Дидактические рассказы Льва Толстого впервые открыли путь к проникновению в некоторый общий культурный фонд человечества, в котором различия между языками, культурами и народами становятся неощутимыми. Хотя Толстой достигает это средствами языка, который самому ему представляется предельно близким к народному, но на деле он осуществляет слом старой стилевой нормы, вводя иногда почти незаметные сдвиги, остранения, делая язык совсем не нейтральным, а, наоборот, ощутимым. Все становится одновременно и предельно русским и немного чужим, почти иностранным. Превращение русского языка под пером Толстого-проповедника в принципиально новый стилевой и коммуникационный инструмент открыло дорогу к необычайному расширению понятия стилевой литературной нормы. Вернее будет сказать, что после Толстого постепенно начала складываться система множественных норм. Прежние два извода – высокий и народный – распались на множество стилистических норм и направлений. От писателя и поэта стали ждать языковой оригинальности, своеобычности. Если «народные» рассказы Толстого еще несли отпечаток чего-то специального, след большой стилистической работы, то с появлением символистов и, в первую очередь, «стилизаторов» – К. Бальмонта, Вяч. Иванова, Ю. Балтрушайтиса, М. Волошина, а среди них в особенности М. Кузмина, – исчезло само противопоставление «нарочитого», «чужого» и т. п. в русском литературном языке. Более того, даже стиль тех, вроде И. Бунина, кто наиболее рьяным образом протестовал против языковой распущенности, стал восприниматься не как естественное продолжение прежних «классических» правил (как это и хотелось самому Бунину), а как еще один вид «фольклора», «стилизаторства» – как своего рода «дворянский фольклор». Неслучайно поэтому более молодые «консерваторы», вроде A. Н. Толстого и Б. Садовского, уже сознательно стали культивировать «дворянский фольклор» и пассеизм. Все это происходило как раз в те годы, когда разразились скандалы в связи с пресловутым «еврейским засильем».

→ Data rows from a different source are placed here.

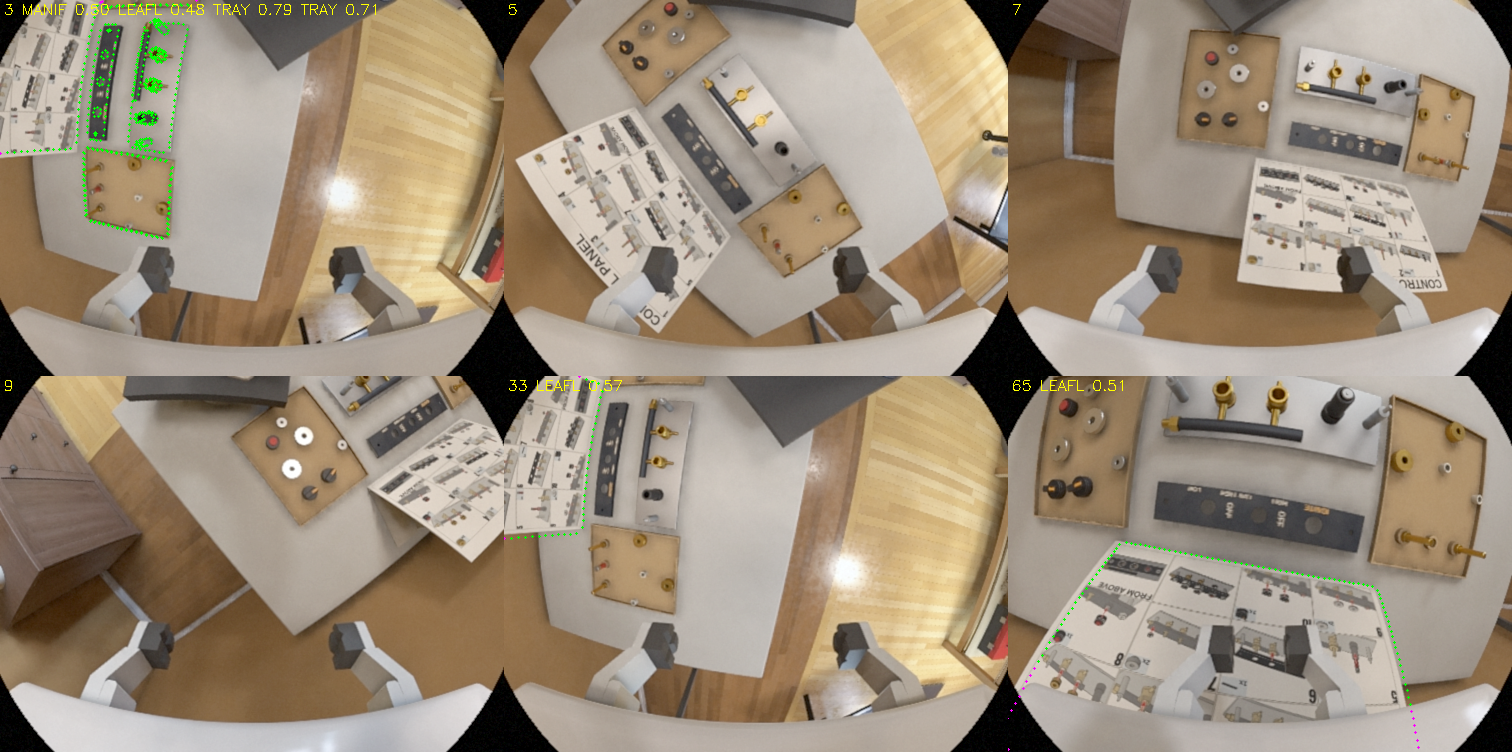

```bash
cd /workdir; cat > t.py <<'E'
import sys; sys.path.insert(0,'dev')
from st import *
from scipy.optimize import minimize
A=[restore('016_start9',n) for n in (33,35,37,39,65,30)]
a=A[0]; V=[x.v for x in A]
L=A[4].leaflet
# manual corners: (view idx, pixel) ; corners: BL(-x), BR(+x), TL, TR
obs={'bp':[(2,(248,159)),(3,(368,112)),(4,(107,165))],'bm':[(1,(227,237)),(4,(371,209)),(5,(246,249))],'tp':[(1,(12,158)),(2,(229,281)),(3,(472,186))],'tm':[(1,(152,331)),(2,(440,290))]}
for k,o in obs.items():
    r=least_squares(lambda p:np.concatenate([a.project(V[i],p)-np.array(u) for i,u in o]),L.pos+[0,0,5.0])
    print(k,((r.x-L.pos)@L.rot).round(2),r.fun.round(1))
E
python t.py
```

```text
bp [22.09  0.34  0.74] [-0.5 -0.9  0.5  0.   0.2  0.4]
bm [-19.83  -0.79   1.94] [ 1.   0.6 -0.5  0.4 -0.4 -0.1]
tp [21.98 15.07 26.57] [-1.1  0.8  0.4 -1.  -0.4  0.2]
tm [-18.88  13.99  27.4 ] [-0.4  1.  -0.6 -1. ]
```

Важно отметить, что, наряду с пробуждением антисемитских ноток и настроений в казалось бы передовой литературной среде, процесс проникновения еврейских тем, мотивов и, особенно, языковых употреблений в русскую литературу, в том числе и поэзию, был настолько массивным и активным, что затронул самые массовые, с одной стороны, и самые престижные, с другой, литературные структуры. Газетная публицистика в 10-е годы вся находилась под влиянием таких авторов, как Влас Дорошевич, чей стиль впитал особенности южно-русской речи, бывшей основным русским медиумом для начинающих газетчиков-евреев, вроде Ю. Волина (Гуревич) и др. С другой стороны, русская театральная сцена была наполнена пьесами еврейских драматургов – С. Юшкевича, О. Дымова и Д. Айзмана. Особенно значительной была постановка «Анатэмы» Л. Андреева с Качаловым в главной роли – пьесы, бывшей во многом русским архетипом будущего еврейского национального театра. В поэзии ярко вспыхнули таланты молодых Б. Пастернака и О. Мандельштама, чей оригинальный стиль не мог не восприниматься как еврейский. Более того, даже стилистические находки молодого B. Маяковского во многом были основаны на том же «южно-русском» говорке: «Иду – красивый, двадцатидвухлетний!»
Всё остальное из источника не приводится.